Bohr’s Model of Atom
Bohr’s Model of the Atom is a description of the atomic structure proposed by Danish physicist Niels Bohr in 1913. According to the model, atoms consist of a central nucleus, made up of protons and neutrons, surrounded by electrons that are in orbit around the nucleus.
- Neils Bohr proposed that only certain, specific orbits for electrons within an atom are permitted and are referred to as “discrete orbits”.
- According to Bohr’s model, electrons in these orbits do not emit energy while they revolve. These orbits, or shells, are referred to as energy levels and are designated by letters (K, L, M, N, etc.) or numbers (n=1, 2, 3, 4, etc.).
Bohr and Bury’s rules for the distribution of electrons in different orbits (shells) are as follows:
- The maximum number of electrons in a shell is determined by the equation 2n2, where n is the number of the shell. For example, if n = 1, then the maximum number of electrons in the first shell (K shell) is 2 * 12 = 2 electrons.
- The outermost shell can accommodate a maximum of 8 electrons.

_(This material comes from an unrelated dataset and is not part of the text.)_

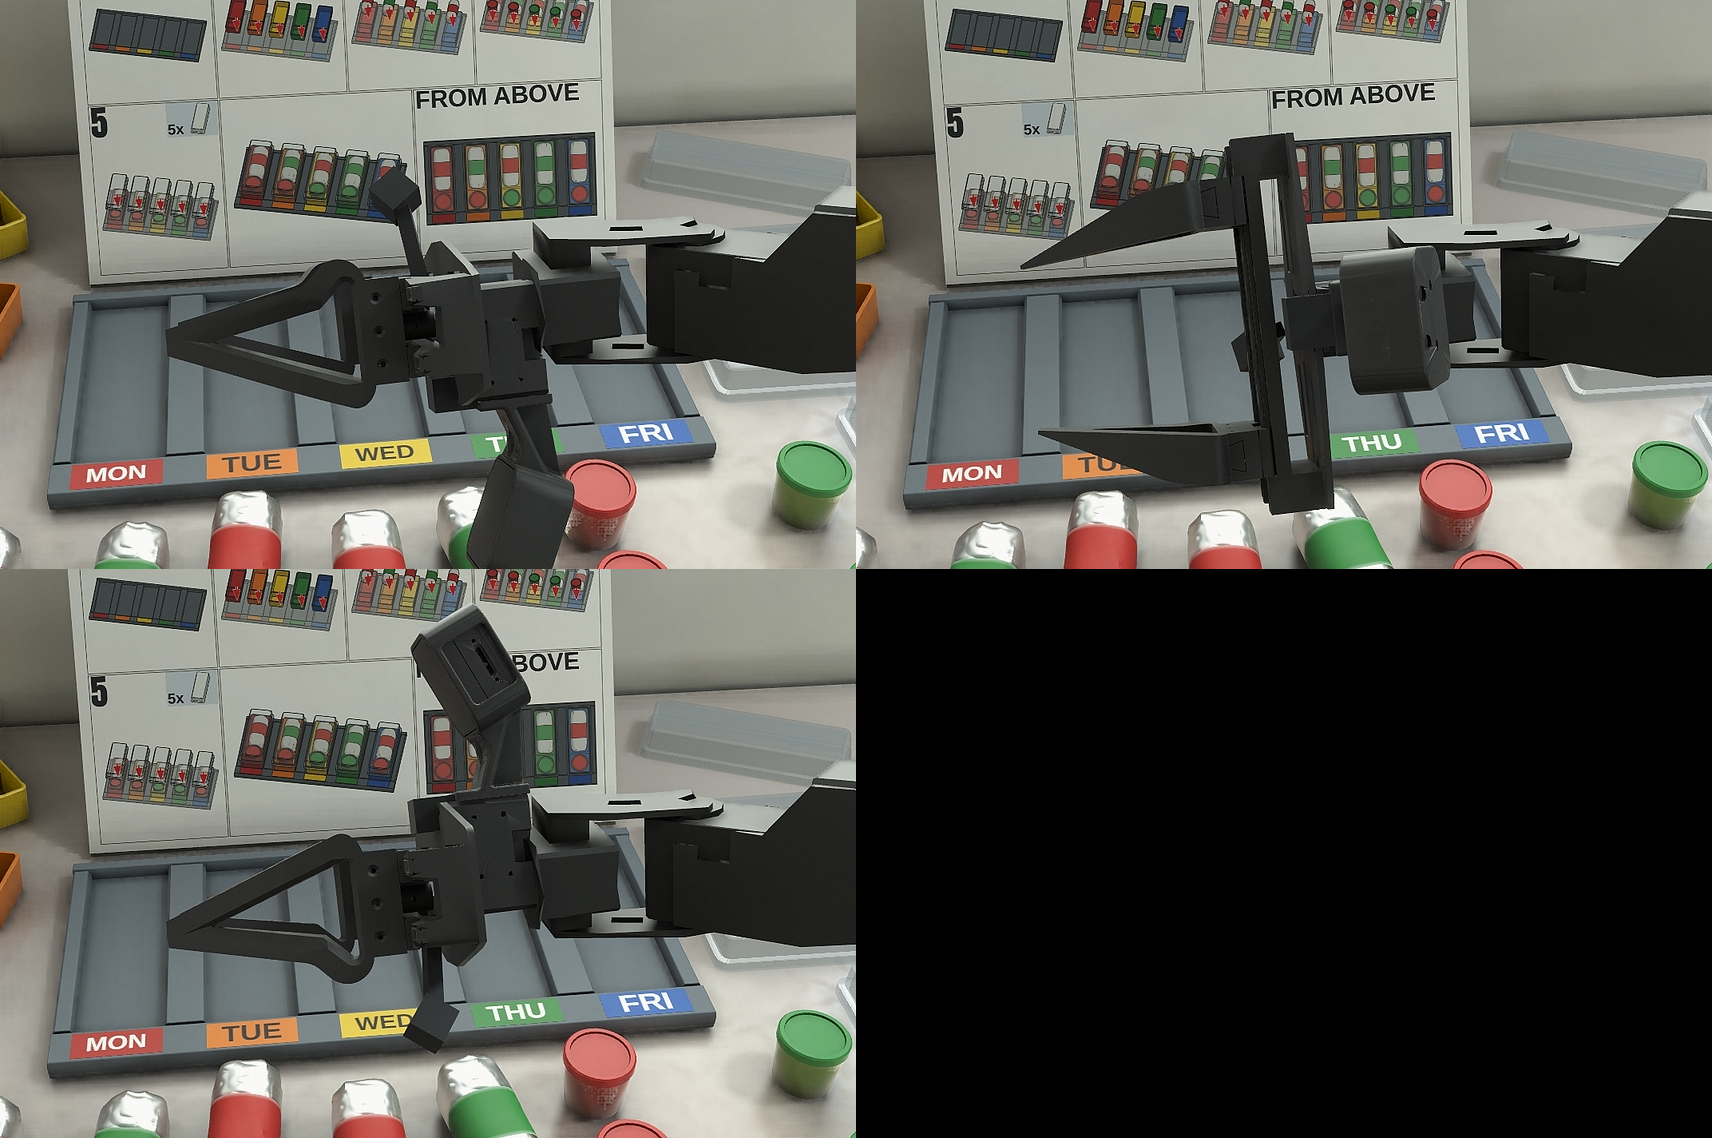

- Electrons fill shells in a stepwise manner, starting from the innermost shell and moving outward. A given shell will not be filled until all the inner shells are completely filled.
- Valence electrons are the ones that make up an atom’s outermost shell.
- An atom’s tendency to react and form molecules with other atoms is known as its valency or combining capacity.
- Atoms with a completely filled outermost shell have low chemical activity and a valency of zero.
- The quantity of electrons in an atom’s outermost shell determines its valency. For example, hydrogen has one valence electron, making its valency 1, while magnesium has two valence electrons, making its valency 2.
- An atom can attain stability by losing its valence electrons, and the number of electrons it can lose is equal to its valency. For example, hydrogen can easily lose 1 electron to achieve stability, while magnesium can lose 2 electrons.
A unique number of protons in the nucleus of an atom is known as an atomic number indicates how many protons make up an atom’s nucleus. An element’s identification and place on the periodic table are both determined by this number. Known also as the proton number, the atomic number is denoted by the letter “Z.”
The total number of protons and neutrons in an element’s atoms determines its mass number. “A” symbol referes to a mass number.
Isotopes are atoms of the same element with the same atomic number but with a different mass number.
Applications of isotopes
- A specific isotope of Uranium, typically U-235, is used as fuel in nuclear reactors.
- In cancer treatment, a particular isotope of Cobalt, usually Co-60, is utilized.
- A certain isotope of Iodine, usually I-131, is employed in the treatment of goitre, which is an enlargement of the thyroid gland.
Isobars are atoms with the same mass number but different atomic numbers, in other words, they are atoms of different elements that have the same atomic mass.